Enabled a dbt-powered data mesh that eliminates potentially out-of-sync business logic.
Executed a zero-downtime, low-risk data migration with data lineage, alerting, and observability across 10+ pipelines.
Established a unified, monitored data environment that accelerates issue resolution and empowers domain teams with complete customer views.
Challenge
The client was a pharmaceutical company known for its focus on developing and manufacturing a wide range of products in various therapeutic areas, including eye care, central nervous system treatments, gastroenterology, and women’s health. The client’s serverless AWS framework was highly complex, metadata-driven, and dependent on numerous external data sources, making collaboration and experimentation difficult.
The company’s existing business analytics tools offered limited monitoring and visibility, creating blind spots in pipeline performance and slowing issue resolution.

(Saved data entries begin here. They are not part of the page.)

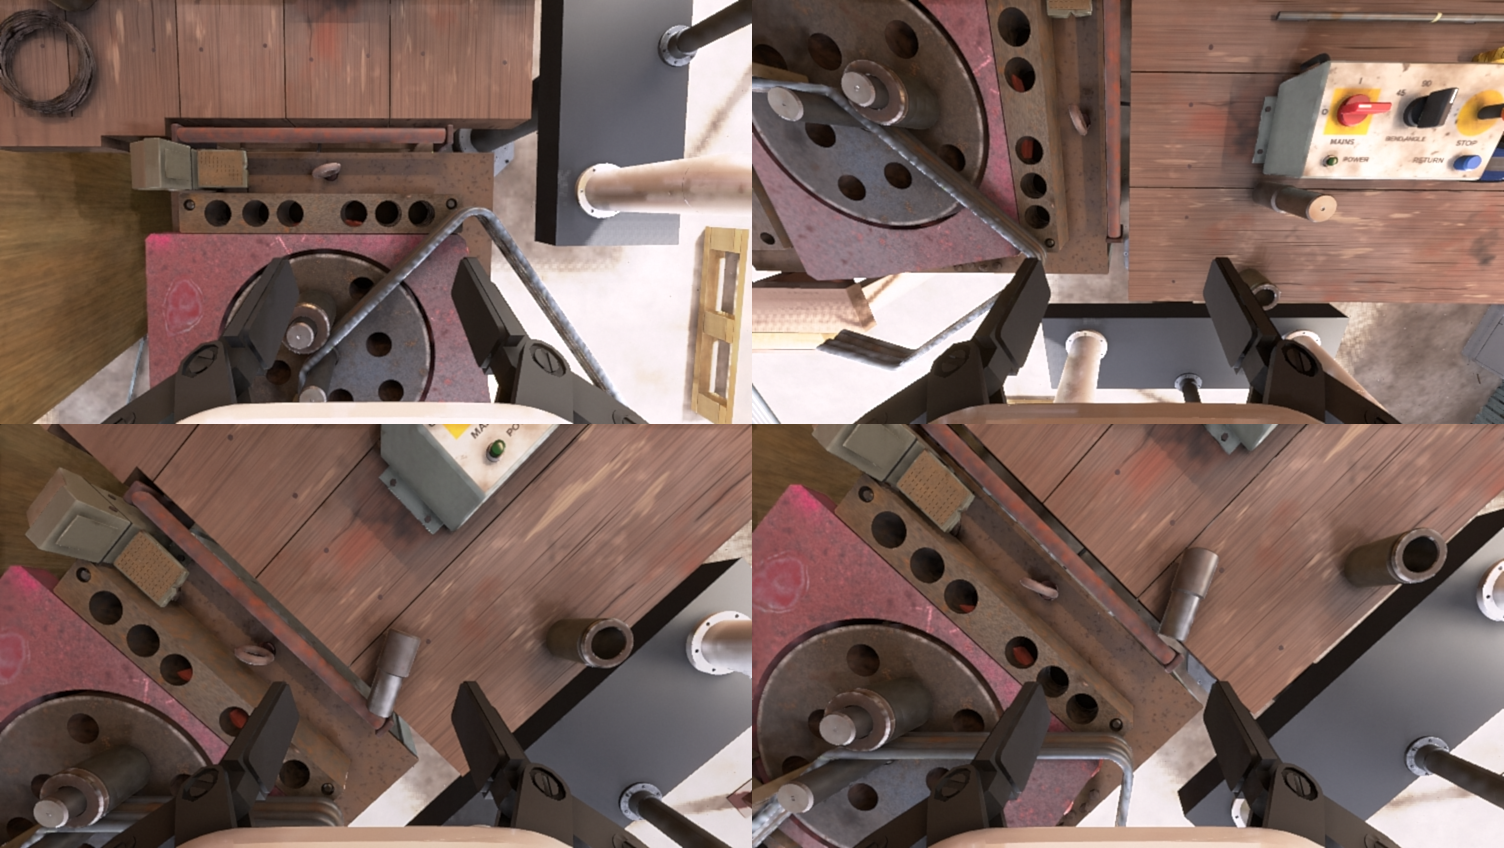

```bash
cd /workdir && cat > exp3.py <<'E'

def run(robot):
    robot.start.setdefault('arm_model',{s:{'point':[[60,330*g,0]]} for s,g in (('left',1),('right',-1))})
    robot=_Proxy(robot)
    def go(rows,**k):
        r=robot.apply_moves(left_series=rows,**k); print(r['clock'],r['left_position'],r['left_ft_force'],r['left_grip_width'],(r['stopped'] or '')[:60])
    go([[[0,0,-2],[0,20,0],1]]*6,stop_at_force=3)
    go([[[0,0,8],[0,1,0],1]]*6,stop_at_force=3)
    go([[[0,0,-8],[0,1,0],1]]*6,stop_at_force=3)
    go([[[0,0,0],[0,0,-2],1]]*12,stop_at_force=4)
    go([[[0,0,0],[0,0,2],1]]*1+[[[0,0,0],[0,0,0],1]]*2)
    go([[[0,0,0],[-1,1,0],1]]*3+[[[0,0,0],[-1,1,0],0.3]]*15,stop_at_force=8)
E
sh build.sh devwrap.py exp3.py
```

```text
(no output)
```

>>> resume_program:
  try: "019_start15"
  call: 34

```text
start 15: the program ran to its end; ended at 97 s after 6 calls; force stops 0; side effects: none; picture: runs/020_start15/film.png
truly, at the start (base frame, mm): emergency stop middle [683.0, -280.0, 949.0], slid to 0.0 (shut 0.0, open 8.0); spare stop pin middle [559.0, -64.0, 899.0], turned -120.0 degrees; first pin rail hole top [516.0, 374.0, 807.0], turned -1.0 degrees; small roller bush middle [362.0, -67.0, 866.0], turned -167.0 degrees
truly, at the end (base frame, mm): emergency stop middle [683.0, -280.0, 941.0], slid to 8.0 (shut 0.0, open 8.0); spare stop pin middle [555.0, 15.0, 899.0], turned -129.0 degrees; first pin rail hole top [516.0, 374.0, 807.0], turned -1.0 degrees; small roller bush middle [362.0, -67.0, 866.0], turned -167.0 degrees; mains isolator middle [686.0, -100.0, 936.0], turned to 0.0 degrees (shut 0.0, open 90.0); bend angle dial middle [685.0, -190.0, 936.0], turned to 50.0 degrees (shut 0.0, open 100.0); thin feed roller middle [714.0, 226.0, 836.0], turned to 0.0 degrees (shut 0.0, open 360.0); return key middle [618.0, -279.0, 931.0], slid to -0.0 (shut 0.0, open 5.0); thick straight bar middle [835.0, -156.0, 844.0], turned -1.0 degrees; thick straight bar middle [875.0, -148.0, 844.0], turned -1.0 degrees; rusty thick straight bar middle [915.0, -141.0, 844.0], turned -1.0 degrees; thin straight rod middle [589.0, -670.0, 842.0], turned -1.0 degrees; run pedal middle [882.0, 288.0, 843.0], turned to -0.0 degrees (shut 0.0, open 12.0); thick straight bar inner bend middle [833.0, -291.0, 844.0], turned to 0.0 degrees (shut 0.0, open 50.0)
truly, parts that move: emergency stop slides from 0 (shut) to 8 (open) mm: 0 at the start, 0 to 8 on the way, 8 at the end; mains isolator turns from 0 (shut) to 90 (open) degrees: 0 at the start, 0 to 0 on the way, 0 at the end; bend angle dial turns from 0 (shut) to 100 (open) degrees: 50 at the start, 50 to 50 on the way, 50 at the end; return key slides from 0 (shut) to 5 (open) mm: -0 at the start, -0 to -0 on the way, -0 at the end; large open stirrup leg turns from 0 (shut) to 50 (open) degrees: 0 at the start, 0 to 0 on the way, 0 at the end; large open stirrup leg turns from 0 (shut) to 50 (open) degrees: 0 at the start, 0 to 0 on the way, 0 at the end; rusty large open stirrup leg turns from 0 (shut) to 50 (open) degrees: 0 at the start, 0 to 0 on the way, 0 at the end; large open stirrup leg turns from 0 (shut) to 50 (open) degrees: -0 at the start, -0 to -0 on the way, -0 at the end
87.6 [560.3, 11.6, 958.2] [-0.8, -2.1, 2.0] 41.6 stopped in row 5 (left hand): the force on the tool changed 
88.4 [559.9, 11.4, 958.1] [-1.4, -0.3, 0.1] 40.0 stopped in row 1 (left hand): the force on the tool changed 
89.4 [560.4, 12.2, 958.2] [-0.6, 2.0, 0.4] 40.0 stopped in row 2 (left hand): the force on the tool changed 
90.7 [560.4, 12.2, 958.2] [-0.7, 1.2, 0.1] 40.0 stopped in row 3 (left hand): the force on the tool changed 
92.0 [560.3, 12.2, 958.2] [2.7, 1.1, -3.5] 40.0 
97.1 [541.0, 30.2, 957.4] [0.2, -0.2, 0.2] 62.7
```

Duplicate business logic across teams and the absence of end-to-end data lineage hindered explainability, governance, and the ability to respond quickly to new business requirements.
Solution
Hakkoda migrated the client’s legacy framework to dbt Cloud, implementing a Data Mesh architecture that eliminated redundant business logic and enabled domain-driven ownership. This migration modernized more than 10 pipelines with full data lineage and monitoring, and was executed with zero downtime using Kubernetes Pods to scale external operations while minimizing risk.
The Hakkoda team also introduced a GitHub-based CI/CD process with enforced coding standards, real-time observability and monitoring via DataDog and PagerDuty, and automated alerting for proactive issue management.